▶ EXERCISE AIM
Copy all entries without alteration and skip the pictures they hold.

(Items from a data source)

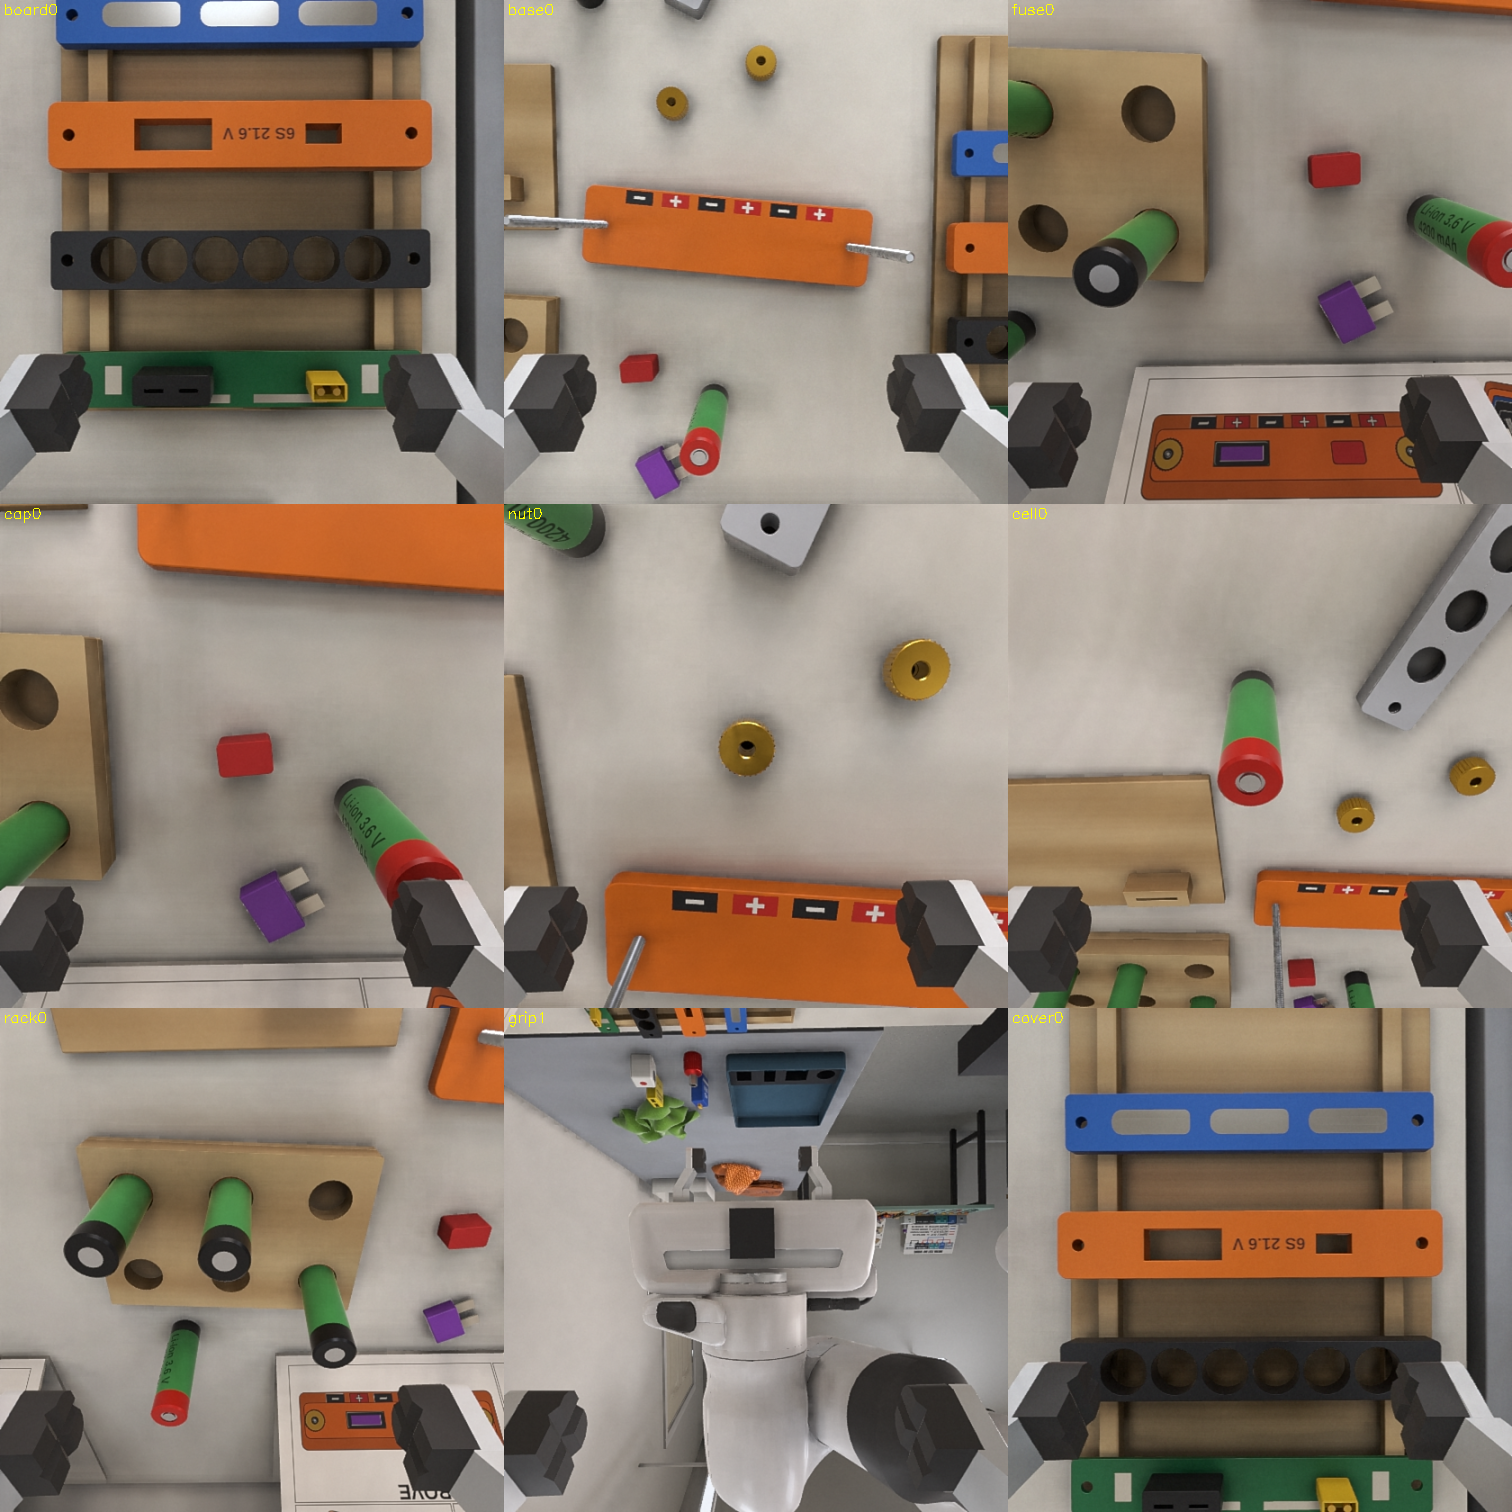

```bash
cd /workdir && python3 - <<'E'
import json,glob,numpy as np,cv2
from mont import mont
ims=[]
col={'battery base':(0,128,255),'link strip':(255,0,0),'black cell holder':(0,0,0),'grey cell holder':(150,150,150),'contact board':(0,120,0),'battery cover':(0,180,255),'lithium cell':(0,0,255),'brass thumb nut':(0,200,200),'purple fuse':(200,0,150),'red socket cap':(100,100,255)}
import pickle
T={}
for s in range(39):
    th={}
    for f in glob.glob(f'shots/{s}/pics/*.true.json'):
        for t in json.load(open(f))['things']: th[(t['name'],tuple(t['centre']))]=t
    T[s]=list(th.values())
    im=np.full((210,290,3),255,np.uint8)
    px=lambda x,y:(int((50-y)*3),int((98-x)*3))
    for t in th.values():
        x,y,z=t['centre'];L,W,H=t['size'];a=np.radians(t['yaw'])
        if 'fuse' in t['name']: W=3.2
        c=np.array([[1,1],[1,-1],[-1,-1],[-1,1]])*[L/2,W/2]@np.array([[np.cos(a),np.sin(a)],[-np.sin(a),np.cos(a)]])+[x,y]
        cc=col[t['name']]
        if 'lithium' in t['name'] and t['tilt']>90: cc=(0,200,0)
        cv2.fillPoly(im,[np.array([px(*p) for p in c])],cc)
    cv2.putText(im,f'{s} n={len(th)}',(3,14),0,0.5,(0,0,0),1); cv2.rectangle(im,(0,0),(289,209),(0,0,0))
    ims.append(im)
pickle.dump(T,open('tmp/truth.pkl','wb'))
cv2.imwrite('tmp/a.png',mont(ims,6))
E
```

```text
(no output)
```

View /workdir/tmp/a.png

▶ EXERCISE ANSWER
```bash
cd /workdir && python3 - <<'E'
import json,glob,numpy as np,cv2
from mont import mont
ims=[]
col={'battery base':(0,128,255),'link strip':(255,0,0),'black cell holder':(0,0,0),'grey cell holder':(150,150,150),'contact board':(0,120,0),'battery cover':(0,180,255),'lithium cell':(0,0,255),'brass thumb nut':(0,200,200),'purple fuse':(200,0,150),'red socket cap':(100,100,255)}
import pickle
T={}
for s in range(39):
    th={}
    for f in glob.glob(f'shots/{s}/pics/*.true.json'):
        for t in json.load(open(f))['things']: th[(t['name'],tuple(t['centre']))]=t
    T[s]=list(th.values())
    im=np.full((210,290,3),255,np.uint8)
    px=lambda x,y:(int((50-y)*3),int((98-x)*3))
    for t in th.values():
        x,y,z=t['centre'];L,W,H=t['size'];a=np.radians(t['yaw'])
        if 'fuse' in t['name']: W=3.2
        c=np.array([[1,1],[1,-1],[-1,-1],[-1,1]])*[L/2,W/2]@np.array([[np.cos(a),np.sin(a)],[-np.sin(a),np.cos(a)]])+[x,y]
        cc=col[t['name']]
        if 'lithium' in t['name'] and t['tilt']>90: cc=(0,200,0)
        cv2.fillPoly(im,[np.array([px(*p) for p in c])],cc)
    cv2.putText(im,f'{s} n={len(th)}',(3,14),0,0.5,(0,0,0),1); cv2.rectangle(im,(0,0),(289,209),(0,0,0))
    ims.append(im)
pickle.dump(T,open('tmp/truth.pkl','wb'))
cv2.imwrite('tmp/a.png',mont(ims,6))
E
```

```text
(no output)
```

View /workdir/tmp/a.png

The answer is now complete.